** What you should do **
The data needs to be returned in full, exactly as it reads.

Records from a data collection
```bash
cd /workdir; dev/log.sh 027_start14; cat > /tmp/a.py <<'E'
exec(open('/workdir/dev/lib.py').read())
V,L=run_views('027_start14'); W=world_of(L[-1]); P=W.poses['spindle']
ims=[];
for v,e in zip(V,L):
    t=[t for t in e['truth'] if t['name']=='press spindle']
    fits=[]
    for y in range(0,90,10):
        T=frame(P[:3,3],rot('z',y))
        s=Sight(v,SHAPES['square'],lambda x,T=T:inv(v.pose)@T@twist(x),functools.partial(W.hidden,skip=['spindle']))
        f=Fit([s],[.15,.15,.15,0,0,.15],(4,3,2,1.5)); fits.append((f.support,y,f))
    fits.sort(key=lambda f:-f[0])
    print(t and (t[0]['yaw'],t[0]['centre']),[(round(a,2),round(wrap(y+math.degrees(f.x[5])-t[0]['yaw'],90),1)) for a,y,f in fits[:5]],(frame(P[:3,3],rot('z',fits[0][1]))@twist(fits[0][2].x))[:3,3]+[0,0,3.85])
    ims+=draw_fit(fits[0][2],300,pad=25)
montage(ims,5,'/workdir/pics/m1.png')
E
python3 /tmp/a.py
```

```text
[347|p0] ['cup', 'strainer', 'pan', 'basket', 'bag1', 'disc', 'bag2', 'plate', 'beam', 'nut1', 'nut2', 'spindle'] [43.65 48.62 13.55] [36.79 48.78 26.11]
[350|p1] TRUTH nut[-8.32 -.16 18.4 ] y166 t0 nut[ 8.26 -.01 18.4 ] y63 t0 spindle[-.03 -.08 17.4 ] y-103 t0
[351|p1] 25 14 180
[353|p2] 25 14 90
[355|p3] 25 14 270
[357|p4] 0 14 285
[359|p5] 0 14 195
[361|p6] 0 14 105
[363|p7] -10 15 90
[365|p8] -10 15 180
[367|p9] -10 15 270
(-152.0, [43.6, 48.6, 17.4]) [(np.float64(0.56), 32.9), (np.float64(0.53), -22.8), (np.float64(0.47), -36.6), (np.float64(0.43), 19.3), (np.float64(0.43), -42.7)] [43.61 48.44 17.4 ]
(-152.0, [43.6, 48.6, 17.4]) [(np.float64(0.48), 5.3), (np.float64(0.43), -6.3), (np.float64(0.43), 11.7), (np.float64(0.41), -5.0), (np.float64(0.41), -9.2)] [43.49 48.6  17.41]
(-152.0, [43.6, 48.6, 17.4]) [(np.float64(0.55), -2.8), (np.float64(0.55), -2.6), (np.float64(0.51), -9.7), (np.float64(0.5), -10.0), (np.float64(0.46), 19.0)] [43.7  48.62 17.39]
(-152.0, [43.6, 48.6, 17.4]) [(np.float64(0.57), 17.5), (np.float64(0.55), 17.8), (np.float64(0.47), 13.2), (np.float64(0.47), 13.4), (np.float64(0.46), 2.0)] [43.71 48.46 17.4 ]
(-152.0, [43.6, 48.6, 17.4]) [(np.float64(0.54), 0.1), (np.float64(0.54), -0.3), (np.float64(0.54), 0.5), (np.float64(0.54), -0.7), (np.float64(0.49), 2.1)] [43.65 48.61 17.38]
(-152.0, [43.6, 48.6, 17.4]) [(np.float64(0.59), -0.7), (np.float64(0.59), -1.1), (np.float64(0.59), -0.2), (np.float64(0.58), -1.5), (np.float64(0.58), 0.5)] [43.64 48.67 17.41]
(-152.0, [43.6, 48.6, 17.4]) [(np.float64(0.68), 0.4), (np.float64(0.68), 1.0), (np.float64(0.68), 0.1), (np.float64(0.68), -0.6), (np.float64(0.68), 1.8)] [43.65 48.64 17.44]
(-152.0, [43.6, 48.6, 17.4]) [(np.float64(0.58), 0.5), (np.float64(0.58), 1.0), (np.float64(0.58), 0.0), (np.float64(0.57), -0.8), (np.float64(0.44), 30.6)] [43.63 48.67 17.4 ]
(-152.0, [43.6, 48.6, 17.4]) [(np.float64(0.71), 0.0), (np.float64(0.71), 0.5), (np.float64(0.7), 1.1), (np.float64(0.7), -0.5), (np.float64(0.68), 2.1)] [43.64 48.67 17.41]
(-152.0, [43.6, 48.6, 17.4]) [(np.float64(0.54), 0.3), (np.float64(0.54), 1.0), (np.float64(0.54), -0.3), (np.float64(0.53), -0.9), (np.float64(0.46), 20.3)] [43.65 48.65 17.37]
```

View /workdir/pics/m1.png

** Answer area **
```bash
cd /workdir; dev/log.sh 027_start14; cat > /tmp/a.py <<'E'
exec(open('/workdir/dev/lib.py').read())
V,L=run_views('027_start14'); W=world_of(L[-1]); P=W.poses['spindle']
ims=[];
for v,e in zip(V,L):
    t=[t for t in e['truth'] if t['name']=='press spindle']
    fits=[]
    for y in range(0,90,10):
        T=frame(P[:3,3],rot('z',y))
        s=Sight(v,SHAPES['square'],lambda x,T=T:inv(v.pose)@T@twist(x),functools.partial(W.hidden,skip=['spindle']))
        f=Fit([s],[.15,.15,.15,0,0,.15],(4,3,2,1.5)); fits.append((f.support,y,f))
    fits.sort(key=lambda f:-f[0])
    print(t and (t[0]['yaw'],t[0]['centre']),[(round(a,2),round(wrap(y+math.degrees(f.x[5])-t[0]['yaw'],90),1)) for a,y,f in fits[:5]],(frame(P[:3,3],rot('z',fits[0][1]))@twist(fits[0][2].x))[:3,3]+[0,0,3.85])
    ims+=draw_fit(fits[0][2],300,pad=25)
montage(ims,5,'/workdir/pics/m1.png')
E
python3 /tmp/a.py
```

```text
[347|p0] ['cup', 'strainer', 'pan', 'basket', 'bag1', 'disc', 'bag2', 'plate', 'beam', 'nut1', 'nut2', 'spindle'] [43.65 48.62 13.55] [36.79 48.78 26.11]
[350|p1] TRUTH nut[-8.32 -.16 18.4 ] y166 t0 nut[ 8.26 -.01 18.4 ] y63 t0 spindle[-.03 -.08 17.4 ] y-103 t0
[351|p1] 25 14 180
[353|p2] 25 14 90
[355|p3] 25 14 270
[357|p4] 0 14 285
[359|p5] 0 14 195
[361|p6] 0 14 105
[363|p7] -10 15 90
[365|p8] -10 15 180
[367|p9] -10 15 270
(-152.0, [43.6, 48.6, 17.4]) [(np.float64(0.56), 32.9), (np.float64(0.53), -22.8), (np.float64(0.47), -36.6), (np.float64(0.43), 19.3), (np.float64(0.43), -42.7)] [43.61 48.44 17.4 ]
(-152.0, [43.6, 48.6, 17.4]) [(np.float64(0.48), 5.3), (np.float64(0.43), -6.3), (np.float64(0.43), 11.7), (np.float64(0.41), -5.0), (np.float64(0.41), -9.2)] [43.49 48.6  17.41]
(-152.0, [43.6, 48.6, 17.4]) [(np.float64(0.55), -2.8), (np.float64(0.55), -2.6), (np.float64(0.51), -9.7), (np.float64(0.5), -10.0), (np.float64(0.46), 19.0)] [43.7  48.62 17.39]
(-152.0, [43.6, 48.6, 17.4]) [(np.float64(0.57), 17.5), (np.float64(0.55), 17.8), (np.float64(0.47), 13.2), (np.float64(0.47), 13.4), (np.float64(0.46), 2.0)] [43.71 48.46 17.4 ]
(-152.0, [43.6, 48.6, 17.4]) [(np.float64(0.54), 0.1), (np.float64(0.54), -0.3), (np.float64(0.54), 0.5), (np.float64(0.54), -0.7), (np.float64(0.49), 2.1)] [43.65 48.61 17.38]
(-152.0, [43.6, 48.6, 17.4]) [(np.float64(0.59), -0.7), (np.float64(0.59), -1.1), (np.float64(0.59), -0.2), (np.float64(0.58), -1.5), (np.float64(0.58), 0.5)] [43.64 48.67 17.41]
(-152.0, [43.6, 48.6, 17.4]) [(np.float64(0.68), 0.4), (np.float64(0.68), 1.0), (np.float64(0.68), 0.1), (np.float64(0.68), -0.6), (np.float64(0.68), 1.8)] [43.65 48.64 17.44]
(-152.0, [43.6, 48.6, 17.4]) [(np.float64(0.58), 0.5), (np.float64(0.58), 1.0), (np.float64(0.58), 0.0), (np.float64(0.57), -0.8), (np.float64(0.44), 30.6)] [43.63 48.67 17.4 ]
(-152.0, [43.6, 48.6, 17.4]) [(np.float64(0.71), 0.0), (np.float64(0.71), 0.5), (np.float64(0.7), 1.1), (np.float64(0.7), -0.5), (np.float64(0.68), 2.1)] [43.64 48.67 17.41]
(-152.0, [43.6, 48.6, 17.4]) [(np.float64(0.54), 0.3), (np.float64(0.54), 1.0), (np.float64(0.54), -0.3), (np.float64(0.53), -0.9), (np.float64(0.46), 20.3)] [43.65 48.65 17.37]
```

View /workdir/pics/m1.png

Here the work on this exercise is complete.